Greenwich Hires BlackRock’s McPartland for Market Structure

Greenwich Associates has hired Kevin McPartland, formerly a director at BlackRock Inc. (BLK), as a principal in its market structure and technology advisory service.

McPartland, 35, will research derivatives and the financial technology sector and how regulatory changes around the globe are affecting those industries, he said in a telephone interview last week. Previously a senior analyst in New York at consultancy Tabb Group, McPartland said he wanted to get back to analyzing the challenges Wall Street faces.

“I really like being able to talk to everyone in the market to form an informed opinion,” he said.

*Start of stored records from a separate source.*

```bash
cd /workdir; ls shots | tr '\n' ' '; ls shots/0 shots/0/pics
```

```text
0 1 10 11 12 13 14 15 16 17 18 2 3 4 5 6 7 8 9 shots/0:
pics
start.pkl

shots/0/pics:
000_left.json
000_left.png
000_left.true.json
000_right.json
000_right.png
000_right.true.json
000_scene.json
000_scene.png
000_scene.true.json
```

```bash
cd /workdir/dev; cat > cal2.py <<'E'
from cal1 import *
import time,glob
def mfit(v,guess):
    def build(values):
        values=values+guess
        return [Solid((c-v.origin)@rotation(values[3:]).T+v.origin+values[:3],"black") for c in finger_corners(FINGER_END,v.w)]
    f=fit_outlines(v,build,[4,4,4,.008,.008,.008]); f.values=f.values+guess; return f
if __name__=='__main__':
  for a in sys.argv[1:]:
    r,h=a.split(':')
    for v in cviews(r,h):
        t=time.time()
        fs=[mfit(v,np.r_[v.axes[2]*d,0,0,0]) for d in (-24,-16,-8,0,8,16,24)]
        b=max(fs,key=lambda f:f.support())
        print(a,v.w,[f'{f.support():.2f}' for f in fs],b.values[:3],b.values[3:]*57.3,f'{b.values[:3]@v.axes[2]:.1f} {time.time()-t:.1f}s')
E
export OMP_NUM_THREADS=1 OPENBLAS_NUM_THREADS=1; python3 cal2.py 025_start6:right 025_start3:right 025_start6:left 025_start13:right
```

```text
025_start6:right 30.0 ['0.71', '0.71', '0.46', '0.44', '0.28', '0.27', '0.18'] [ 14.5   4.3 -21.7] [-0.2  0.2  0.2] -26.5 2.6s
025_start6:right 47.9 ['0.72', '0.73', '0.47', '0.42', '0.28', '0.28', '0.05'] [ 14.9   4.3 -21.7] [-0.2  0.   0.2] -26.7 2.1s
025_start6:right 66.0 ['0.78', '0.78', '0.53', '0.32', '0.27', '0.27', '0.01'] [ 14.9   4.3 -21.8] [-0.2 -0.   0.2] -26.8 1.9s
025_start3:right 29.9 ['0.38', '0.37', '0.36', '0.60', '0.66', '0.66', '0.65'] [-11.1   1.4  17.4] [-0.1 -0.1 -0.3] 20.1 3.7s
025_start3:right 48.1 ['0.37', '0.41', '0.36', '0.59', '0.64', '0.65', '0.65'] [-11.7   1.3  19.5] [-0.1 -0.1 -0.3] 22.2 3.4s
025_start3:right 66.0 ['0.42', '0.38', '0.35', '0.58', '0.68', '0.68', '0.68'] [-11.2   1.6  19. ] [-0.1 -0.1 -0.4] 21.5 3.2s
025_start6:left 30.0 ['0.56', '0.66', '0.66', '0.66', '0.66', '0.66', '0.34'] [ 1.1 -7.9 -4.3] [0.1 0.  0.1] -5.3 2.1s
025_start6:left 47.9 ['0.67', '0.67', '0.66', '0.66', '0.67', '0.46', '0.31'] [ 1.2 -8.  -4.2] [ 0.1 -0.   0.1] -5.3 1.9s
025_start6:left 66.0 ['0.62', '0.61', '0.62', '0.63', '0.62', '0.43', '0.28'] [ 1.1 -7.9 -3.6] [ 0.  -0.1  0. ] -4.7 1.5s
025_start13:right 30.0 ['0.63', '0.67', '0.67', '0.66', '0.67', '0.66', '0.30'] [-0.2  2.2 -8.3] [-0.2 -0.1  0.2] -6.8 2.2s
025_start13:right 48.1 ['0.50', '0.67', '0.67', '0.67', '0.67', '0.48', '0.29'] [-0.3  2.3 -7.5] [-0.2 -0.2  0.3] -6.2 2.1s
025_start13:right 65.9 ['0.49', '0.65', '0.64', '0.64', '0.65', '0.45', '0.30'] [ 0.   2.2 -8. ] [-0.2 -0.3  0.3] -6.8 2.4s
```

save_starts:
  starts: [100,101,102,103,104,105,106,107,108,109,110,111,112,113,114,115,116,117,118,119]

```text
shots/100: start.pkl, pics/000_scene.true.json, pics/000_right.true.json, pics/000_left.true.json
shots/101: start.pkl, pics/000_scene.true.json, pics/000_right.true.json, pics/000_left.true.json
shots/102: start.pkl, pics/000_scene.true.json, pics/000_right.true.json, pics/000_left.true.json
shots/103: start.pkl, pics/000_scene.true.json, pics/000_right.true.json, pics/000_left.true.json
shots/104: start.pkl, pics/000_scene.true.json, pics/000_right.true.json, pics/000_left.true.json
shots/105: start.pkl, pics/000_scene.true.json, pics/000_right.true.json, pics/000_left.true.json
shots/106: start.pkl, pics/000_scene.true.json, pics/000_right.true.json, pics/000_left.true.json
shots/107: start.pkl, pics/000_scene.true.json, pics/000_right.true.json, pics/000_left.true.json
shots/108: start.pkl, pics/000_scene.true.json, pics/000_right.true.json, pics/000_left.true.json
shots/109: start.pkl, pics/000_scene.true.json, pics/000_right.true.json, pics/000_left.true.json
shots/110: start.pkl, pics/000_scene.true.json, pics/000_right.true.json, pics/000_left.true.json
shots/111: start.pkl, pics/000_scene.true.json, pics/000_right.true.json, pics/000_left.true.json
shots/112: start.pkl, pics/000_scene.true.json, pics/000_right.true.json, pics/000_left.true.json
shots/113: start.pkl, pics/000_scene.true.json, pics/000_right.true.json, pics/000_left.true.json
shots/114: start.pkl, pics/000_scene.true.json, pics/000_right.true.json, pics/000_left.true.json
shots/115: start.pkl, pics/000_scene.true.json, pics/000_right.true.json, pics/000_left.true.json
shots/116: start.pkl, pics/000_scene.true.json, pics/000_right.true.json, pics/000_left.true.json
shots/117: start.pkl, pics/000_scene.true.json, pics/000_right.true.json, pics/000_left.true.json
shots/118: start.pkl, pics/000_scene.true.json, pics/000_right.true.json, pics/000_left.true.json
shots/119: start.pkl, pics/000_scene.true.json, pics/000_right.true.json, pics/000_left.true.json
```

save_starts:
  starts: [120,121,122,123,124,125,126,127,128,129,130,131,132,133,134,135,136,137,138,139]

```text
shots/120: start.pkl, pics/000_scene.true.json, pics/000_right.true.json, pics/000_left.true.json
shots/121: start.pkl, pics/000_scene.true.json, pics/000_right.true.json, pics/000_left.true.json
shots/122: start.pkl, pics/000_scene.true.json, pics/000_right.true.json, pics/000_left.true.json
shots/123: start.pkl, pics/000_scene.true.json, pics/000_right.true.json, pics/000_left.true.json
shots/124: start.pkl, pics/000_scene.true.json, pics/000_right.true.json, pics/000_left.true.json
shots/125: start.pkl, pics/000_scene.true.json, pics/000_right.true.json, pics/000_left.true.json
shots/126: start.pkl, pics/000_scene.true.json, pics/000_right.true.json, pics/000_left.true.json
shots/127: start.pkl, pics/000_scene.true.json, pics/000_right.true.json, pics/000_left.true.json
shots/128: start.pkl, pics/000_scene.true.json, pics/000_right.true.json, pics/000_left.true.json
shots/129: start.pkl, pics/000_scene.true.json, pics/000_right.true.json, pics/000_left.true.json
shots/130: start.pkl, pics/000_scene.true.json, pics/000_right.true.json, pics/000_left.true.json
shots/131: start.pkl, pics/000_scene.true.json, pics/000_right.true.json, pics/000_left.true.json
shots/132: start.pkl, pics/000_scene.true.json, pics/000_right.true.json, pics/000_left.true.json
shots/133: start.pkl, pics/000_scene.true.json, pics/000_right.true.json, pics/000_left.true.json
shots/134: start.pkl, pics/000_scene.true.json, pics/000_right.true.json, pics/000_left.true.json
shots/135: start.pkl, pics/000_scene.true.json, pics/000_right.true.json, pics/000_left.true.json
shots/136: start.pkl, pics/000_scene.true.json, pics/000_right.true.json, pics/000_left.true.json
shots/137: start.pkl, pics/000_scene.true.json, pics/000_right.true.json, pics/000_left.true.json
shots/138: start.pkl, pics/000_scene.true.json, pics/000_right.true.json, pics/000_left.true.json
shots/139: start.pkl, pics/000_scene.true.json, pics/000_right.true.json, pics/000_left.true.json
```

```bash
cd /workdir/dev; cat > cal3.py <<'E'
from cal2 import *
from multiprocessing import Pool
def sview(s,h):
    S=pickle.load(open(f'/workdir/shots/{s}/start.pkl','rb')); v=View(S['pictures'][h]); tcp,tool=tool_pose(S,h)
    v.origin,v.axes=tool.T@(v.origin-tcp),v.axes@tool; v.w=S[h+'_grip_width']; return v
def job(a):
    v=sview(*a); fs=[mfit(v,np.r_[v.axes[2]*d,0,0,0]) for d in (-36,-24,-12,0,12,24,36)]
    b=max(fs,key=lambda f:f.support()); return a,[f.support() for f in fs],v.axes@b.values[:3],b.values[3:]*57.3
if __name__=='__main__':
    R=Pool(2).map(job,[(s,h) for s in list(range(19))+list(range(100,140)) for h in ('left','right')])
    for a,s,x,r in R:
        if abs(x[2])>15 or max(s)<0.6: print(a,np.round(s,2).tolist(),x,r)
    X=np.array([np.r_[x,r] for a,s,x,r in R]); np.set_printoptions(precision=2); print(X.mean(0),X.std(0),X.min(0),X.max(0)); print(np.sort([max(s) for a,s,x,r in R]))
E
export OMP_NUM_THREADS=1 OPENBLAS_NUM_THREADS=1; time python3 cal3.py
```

Greenwich undertakes thousands of interviews for one piece of research, while previously in his career he would talk to 40 or 50 people for a report, he said. “No one else has the scale to do the kind of interviews and research that Greenwich does.”

Firms from the world’s largest banks to small hedge funds and institutional money managers are relying more on consultancies and researchers such as Greenwich and Tabb to understand the effect of regulatory change in the U.S. and Europe as markets face new rules following the worst financial crisis since the Great Depression.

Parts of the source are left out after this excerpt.